Bacon, philosopher, _megalomania_, _moral anaesthesia_.

Balzac, writer, _masked epilepsy_, _megalomania_.

Caesar, soldier, writer, _epilepsy_.

Beethoven, musician, _amnesia_, _melancholia_.

Cowper, writer, _melancholia_.

Chateaubriand, writer, _chorea_.

Alexander the Great, soldier, _alcoholism_.

Moliere, dramatist, _epilepsy_, _phthisis pulmonalis_.

Lamb, writer, _alcoholism_, _melancholia_, _acute mania_.

Mozart, musician, _epilepsy_, _hallucinations_.

Heine, writer, _melancholia_, _spinal disease_.

Dr. Johnson, writer, _chorea_, _folie du doute_.

Malibran, _epilepsy_.

Newton, philosopher, _amnesia_.

Cavour, statesman, philosopher, _suicidal impulse_.

Ampere, mathematician, _amnesia_.

Thomas Campbell, writer, _chorea_.

Blake, painter, _hallucinations_.

Chopin, musician, _melancholia_.

Coleridge, writer, _alcoholism_, _morphinism_.

Donizetti, musician, _moral anaesthesia_.

Lenau, writer, _melancholia_.

Mahomet, theologian, _epilepsy_.

Manzoni, statesman, _folie du doute_.

Haller, writer, _hallucinations_.

Dupuytren, surgeon, _suicidal impulse_.

Paganini, musician, _epilepsy_.

Handel, musician, _epilepsy_.

Schiller, writer, _epilepsy_.

Richelieu, statesman, _epilepsy_.

Praga, writer, _alcoholism_, _sexual perversion_.

Tasso, writer, _alcoholism_, _melancholia_.

Savonarola, theologian, _hallucinations_.

Luther, theologian, _hallucinations_.

Schopenhauer, philosopher, _melancholia_, _omniphobia_.

Gogol, writer, _melancholia_, _tabes dorsalis_.

Lazaretti, theologian, _hallucinations_.

Mallarme, writer, _suicidal impulse_.

Dostoieffsky, writer, _epilepsy_.

Napoleon, soldier, statesman, _folie du doute_, _epilepsy_.

Comte, philosopher, _hallucinations_.

Pascal, philosopher, _epilepsy_.

Poushkin, writer, _megalomania_.

Renan, philosopher, _folie du doute_.

Swift, writer, _paresis_.

Socrates, philosopher, _chorea_.

Schumann, musician, _paresis_.

Shelley, writer, _hallucinations_.

Bunyan, writer, _hallucinations_.

Swedenborg, theologian, _hallucinations_.

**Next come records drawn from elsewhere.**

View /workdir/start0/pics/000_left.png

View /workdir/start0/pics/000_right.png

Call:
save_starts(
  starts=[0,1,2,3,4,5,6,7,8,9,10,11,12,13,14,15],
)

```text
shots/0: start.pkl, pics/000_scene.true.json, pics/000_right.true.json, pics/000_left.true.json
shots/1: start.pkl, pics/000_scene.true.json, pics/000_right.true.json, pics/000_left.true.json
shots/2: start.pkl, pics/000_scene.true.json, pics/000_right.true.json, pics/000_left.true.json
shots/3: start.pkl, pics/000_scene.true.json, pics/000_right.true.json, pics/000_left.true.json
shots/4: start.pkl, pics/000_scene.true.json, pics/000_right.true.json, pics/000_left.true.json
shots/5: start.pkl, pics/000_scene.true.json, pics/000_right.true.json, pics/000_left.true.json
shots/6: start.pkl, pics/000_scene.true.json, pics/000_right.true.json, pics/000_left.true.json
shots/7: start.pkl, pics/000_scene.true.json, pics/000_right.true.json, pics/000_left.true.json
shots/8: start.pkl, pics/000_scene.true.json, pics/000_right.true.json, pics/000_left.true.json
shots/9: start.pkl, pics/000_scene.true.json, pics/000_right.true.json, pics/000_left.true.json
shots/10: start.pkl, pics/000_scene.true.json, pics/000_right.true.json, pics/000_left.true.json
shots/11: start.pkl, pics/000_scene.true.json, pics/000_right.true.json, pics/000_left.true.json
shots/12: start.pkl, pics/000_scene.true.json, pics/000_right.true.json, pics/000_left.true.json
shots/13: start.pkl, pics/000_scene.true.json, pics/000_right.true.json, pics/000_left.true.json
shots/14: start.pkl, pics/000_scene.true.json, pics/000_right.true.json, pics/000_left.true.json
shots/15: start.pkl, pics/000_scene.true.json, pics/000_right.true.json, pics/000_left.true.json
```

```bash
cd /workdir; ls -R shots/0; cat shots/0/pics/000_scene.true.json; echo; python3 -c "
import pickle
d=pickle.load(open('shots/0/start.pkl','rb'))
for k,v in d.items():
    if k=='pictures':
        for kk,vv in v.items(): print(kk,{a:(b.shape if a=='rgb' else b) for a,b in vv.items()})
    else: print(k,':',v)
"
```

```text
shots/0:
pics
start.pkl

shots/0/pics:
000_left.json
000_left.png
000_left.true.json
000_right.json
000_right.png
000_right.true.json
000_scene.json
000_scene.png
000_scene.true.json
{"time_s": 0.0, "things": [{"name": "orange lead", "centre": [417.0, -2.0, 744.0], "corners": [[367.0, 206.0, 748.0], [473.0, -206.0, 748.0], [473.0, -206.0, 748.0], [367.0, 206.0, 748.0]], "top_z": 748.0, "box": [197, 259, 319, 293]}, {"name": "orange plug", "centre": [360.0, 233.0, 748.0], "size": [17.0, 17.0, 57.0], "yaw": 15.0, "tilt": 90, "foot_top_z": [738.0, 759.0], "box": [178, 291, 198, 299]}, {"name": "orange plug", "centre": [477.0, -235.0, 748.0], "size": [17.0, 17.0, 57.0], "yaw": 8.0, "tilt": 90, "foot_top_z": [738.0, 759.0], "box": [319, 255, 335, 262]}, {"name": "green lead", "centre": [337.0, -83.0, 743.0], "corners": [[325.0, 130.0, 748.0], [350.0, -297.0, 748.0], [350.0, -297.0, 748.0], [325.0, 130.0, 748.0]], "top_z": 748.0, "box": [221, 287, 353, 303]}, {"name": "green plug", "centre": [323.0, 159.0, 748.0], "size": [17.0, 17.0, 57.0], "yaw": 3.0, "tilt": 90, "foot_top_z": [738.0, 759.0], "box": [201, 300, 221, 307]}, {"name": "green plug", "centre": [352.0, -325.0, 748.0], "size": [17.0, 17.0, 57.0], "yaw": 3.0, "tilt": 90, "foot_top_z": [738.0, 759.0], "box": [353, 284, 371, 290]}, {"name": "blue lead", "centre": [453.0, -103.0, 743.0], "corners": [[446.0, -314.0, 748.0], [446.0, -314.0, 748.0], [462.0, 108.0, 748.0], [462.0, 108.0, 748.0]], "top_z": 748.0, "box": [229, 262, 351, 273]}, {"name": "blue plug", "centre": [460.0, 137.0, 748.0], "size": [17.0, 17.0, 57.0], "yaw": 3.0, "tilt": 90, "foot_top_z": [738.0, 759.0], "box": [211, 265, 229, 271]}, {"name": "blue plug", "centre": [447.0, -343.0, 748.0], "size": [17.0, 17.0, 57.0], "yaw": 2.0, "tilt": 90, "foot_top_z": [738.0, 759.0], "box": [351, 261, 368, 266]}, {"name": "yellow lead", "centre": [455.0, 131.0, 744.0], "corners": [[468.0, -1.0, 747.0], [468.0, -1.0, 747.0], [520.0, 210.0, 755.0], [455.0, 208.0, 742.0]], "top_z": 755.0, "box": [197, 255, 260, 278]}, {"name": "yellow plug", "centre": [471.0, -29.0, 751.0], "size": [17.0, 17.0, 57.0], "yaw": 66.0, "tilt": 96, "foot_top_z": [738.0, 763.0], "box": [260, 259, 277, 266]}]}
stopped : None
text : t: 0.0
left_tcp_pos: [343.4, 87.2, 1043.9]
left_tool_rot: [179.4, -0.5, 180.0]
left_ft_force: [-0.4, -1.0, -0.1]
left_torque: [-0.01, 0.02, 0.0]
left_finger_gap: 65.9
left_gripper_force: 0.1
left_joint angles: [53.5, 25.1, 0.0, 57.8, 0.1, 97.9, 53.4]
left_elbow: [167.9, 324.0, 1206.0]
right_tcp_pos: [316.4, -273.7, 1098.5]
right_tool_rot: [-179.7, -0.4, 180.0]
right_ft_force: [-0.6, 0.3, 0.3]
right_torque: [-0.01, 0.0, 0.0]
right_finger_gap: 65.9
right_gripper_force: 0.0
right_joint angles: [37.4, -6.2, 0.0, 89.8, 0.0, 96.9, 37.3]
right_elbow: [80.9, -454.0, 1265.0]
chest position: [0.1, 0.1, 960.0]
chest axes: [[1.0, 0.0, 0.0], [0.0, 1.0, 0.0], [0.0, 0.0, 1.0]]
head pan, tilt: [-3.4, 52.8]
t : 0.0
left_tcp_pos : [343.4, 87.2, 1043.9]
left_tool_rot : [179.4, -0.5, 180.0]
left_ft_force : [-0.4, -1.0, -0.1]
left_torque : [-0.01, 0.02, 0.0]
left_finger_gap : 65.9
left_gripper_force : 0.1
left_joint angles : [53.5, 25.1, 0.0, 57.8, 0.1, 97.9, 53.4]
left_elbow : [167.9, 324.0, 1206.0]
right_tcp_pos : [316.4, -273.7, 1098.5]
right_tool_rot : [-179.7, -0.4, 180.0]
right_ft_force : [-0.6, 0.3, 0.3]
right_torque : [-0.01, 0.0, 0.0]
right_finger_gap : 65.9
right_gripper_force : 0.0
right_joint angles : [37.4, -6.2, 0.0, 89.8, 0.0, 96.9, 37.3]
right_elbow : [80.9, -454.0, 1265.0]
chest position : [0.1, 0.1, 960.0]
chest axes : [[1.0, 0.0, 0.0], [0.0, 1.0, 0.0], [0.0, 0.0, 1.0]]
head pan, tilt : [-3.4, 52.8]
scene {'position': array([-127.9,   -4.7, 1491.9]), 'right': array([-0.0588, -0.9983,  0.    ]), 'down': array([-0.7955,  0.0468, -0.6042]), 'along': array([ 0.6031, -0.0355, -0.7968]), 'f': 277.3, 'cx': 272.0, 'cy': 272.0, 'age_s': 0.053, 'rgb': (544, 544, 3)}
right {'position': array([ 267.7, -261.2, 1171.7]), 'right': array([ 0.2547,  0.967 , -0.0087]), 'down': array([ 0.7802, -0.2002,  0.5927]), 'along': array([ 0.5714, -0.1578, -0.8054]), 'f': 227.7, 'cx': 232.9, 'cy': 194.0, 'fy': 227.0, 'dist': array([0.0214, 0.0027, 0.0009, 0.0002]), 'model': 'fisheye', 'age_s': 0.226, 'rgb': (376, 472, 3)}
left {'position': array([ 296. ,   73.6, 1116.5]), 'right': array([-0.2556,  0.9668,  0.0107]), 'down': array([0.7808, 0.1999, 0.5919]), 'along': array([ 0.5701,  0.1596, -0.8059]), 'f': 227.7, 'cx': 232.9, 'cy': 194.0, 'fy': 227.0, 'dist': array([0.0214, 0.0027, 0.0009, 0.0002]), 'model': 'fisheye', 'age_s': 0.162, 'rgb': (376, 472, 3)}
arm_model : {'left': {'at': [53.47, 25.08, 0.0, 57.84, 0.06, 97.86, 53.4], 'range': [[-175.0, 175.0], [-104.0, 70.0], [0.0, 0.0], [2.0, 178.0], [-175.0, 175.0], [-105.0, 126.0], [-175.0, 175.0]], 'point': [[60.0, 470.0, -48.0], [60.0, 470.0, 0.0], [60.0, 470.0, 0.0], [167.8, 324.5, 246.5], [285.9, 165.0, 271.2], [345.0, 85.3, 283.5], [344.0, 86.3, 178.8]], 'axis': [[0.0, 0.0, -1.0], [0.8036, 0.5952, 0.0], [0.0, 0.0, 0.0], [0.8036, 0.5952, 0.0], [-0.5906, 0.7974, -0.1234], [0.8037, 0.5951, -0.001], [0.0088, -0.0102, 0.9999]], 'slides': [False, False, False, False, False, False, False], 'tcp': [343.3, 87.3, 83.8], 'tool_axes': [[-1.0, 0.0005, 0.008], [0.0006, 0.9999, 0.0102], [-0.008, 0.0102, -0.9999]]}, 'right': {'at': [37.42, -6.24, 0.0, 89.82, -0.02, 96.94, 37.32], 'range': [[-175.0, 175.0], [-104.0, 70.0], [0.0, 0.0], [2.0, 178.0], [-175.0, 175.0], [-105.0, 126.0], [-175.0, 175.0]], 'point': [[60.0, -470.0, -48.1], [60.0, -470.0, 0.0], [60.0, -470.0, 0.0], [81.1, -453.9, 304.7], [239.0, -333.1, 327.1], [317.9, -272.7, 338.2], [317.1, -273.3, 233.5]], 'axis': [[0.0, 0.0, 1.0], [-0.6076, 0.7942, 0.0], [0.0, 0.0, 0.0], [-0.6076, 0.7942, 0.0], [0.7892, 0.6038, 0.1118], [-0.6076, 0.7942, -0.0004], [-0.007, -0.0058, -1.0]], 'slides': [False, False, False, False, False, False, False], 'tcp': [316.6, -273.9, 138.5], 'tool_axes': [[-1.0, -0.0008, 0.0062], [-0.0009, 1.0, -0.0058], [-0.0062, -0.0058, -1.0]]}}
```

Loyola, theologian, _hallucinations_.

J. S. Mill, writer, _suicidal impulse_.

Linnaeus, botanist, _paresis_.

The reader will observe that I have made use of the comprehensive word,
writer, to designate all kinds of literary work except theology and
philosophy. The above list is by no means complete, and only contains
the names of those geniuses with whom the world is well acquainted.